Logic Pro is the only macOS only-DAW. There are more Windows-only creative software applications than macOS-only.

This makes no sense.

If they choose to use that software, then that’s on them. But, I’m going to disagree that most depend on software that requires them to run a Mac. How many constitutes “many” is subjective, when juxtaposed against the size of the music production market.

Really? a non feature and only a simple GUI optimization and a lot of marketing? :thinking:
I guess that the market must be plenty plenty of cpu, gpu, neural engine, ddr5 memory (accessible by all the units hence unified) on 1 single chip with highly optimized energy consumption, is just that they don’t do a good marketing then :man_shrugging:
Just saying…

AMD already has 7nm chips, CPU and GPU. The RX6000 series basically halved the power consumption of their GPUs alone.

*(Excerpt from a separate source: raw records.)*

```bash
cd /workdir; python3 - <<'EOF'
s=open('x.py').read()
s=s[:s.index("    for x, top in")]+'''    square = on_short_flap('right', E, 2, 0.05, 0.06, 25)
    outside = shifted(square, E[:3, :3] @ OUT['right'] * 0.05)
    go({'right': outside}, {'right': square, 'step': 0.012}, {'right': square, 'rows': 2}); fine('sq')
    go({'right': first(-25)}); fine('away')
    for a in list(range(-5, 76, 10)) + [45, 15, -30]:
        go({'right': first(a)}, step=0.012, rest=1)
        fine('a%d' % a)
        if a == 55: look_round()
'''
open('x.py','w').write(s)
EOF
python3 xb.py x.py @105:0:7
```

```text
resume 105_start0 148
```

ARM chips have been viable on the desktop for over half a decade. The only reason why they didn’t go mainstream was because Apple wasn’t going to use anything but their own chips, and the Windows ecosystem is too dependent on Intel, at this point in time (so anything there was doomed to failure).

ARM Performing well is not really a headline. Bringing full macOS to ARM was the real headline. Apple’s developer ecosystem is pretty good at following Apple where they go. The Windows developer ecosystem isn’t as enthusiastic (in that way). Practically no one really bought into Windows on ARM. It’s going to take Microsoft half a decade to get the type of developer uptake that Apple accomplished in a month after the release of the M1.

Windows has a huge legacy of backward and forward compatibility. Users on that platform like being able to take software they paid for and run it without forced upgrade fees.

Users on macOS are - at this point - pretty used to Apple breaking things on a yearly cycle, and developers releasing “compatible” versions as paid upgrades more than occasionally.

This is the thing that made me move off of macOS back to Windows. On macOS, I was getting nickled and dimed on a yearly basis to keep software up to date and compatible. The licenses weren’t super expensive: $20 here, $49 there… But it adds up, so the LTCO of a Mac was too high to justify it - long term.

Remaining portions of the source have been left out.